Ian: “We’d better cut you off here, Charlie. We criticize by category, not by name.”

Tobias: “Longevity in nature, just like investing, comes down to survival. Mole rats are built to last and that’s what every great investor should aim for, durability. It’s why we focus on businesses with strong motes and avoid chasing fads.”

Jake: “Yeah. You know, Charlie, their longevity is tied to their cellular resilience. They’ve developed unique DNA repair mechanisms which prevents and protects them from cancer and age-related diseases.”

Ian: “That sounds like Coca Cola. Durable, steady and beloved, no matter the environment. Cases sold goes up, share count goes down.”

Jake: “Mole rats thrive underground in some of the harshest conditions imaginable. Low oxygen, scarce food, high acidity. They’ve evolved to conserve energy and share resources efficiently, ensuring the colony survives. Mole rats store food in underground caches for the lean times.”

Ian: “We do the same thing, but with gobs of cash.”

Tobias: “I celebrate frugality in all its forms. As Ben Franklin said, ‘A penny saved is a penny earned.
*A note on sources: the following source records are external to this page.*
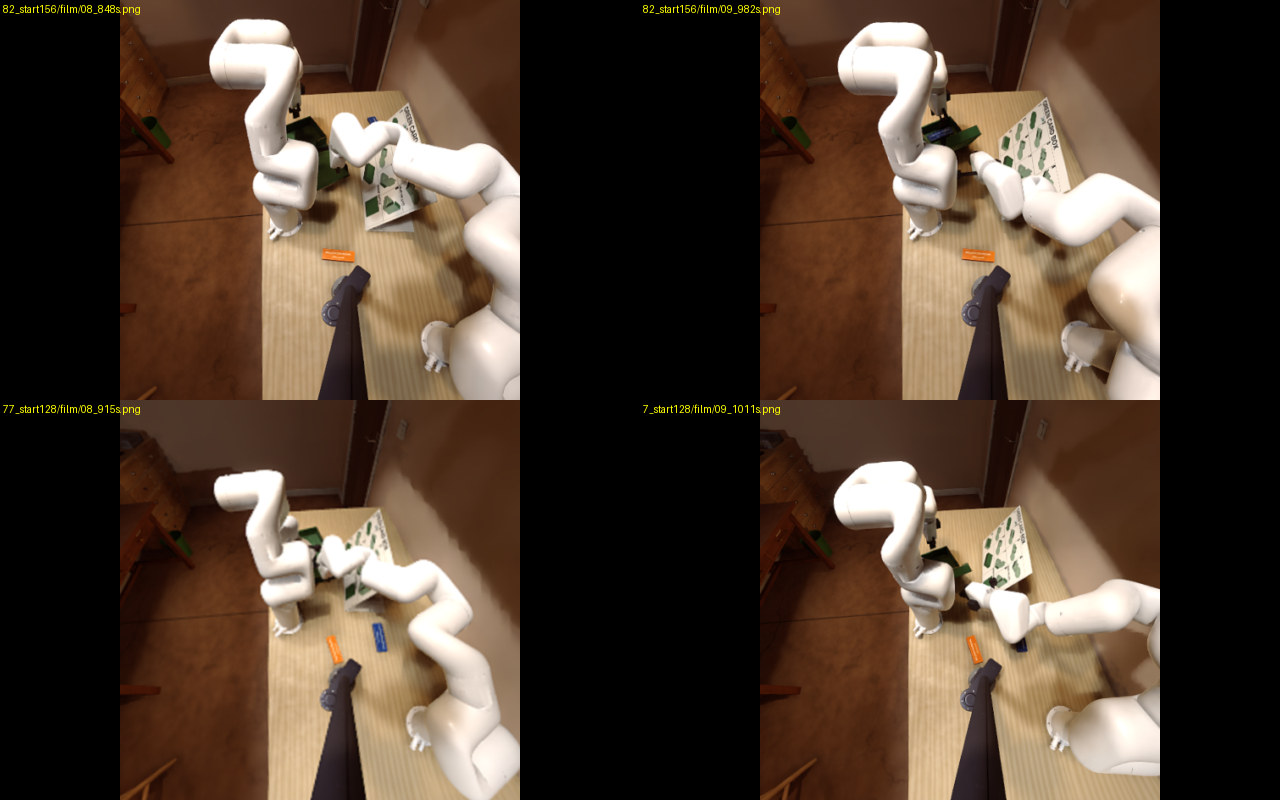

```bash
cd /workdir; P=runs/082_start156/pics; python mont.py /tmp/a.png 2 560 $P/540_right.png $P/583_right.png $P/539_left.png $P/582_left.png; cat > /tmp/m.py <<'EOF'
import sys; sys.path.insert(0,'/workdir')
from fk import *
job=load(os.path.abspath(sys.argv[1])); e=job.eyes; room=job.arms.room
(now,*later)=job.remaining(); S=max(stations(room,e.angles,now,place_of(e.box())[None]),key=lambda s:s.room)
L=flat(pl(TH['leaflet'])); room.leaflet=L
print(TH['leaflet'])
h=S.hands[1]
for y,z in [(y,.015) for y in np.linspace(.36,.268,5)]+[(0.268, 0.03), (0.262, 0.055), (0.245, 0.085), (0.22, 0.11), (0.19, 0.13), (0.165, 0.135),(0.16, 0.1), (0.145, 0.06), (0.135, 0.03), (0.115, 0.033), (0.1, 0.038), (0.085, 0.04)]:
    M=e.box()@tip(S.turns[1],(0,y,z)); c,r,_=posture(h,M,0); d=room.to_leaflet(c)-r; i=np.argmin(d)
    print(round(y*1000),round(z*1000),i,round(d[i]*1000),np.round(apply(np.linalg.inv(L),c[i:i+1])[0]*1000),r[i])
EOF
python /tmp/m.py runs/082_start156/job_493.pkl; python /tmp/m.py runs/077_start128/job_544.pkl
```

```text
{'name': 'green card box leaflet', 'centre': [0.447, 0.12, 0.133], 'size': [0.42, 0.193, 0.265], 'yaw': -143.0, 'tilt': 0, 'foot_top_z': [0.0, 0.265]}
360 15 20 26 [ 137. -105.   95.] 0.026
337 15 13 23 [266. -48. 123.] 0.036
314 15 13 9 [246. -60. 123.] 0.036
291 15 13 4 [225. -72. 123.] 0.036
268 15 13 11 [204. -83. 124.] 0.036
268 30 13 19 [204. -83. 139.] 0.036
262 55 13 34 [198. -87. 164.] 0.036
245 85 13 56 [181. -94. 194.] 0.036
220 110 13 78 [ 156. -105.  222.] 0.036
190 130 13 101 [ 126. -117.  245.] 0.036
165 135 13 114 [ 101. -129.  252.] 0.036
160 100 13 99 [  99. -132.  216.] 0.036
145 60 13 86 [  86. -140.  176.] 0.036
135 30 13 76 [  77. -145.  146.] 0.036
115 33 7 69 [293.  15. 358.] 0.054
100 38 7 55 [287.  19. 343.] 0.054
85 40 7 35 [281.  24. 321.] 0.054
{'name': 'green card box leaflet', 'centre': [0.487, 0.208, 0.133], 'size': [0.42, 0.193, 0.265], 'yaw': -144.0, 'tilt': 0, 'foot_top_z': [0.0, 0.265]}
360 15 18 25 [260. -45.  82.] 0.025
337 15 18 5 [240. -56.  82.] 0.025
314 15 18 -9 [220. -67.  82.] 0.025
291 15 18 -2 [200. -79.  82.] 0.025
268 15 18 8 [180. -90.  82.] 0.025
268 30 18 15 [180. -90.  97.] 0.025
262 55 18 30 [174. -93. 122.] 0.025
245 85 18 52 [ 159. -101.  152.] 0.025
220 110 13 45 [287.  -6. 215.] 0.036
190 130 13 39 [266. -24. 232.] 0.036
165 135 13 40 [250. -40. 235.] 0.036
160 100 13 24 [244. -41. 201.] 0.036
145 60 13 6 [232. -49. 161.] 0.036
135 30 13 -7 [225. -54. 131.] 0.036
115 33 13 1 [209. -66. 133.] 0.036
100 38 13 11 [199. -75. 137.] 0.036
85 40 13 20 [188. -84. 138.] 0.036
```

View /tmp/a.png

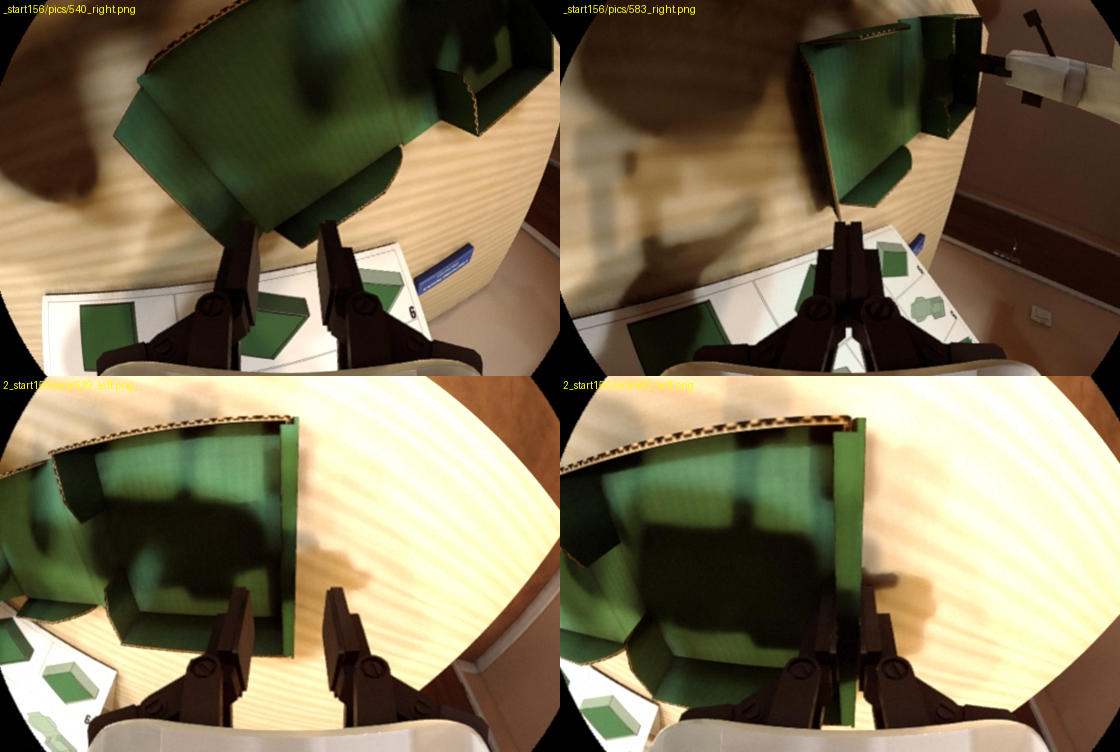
The name of the game is conserving capital, avoiding stupid risks and focusing on quality.’ Mole rats don’t waste resources going for minutes without oxygen.”

Ian: “Cash is the oxygen in a business. When it’s around, you don’t notice it. But as soon as it’s gone, it’s the only thing you notice.”

Jake: “You know, living underground, mole rats can tolerate extreme heat.”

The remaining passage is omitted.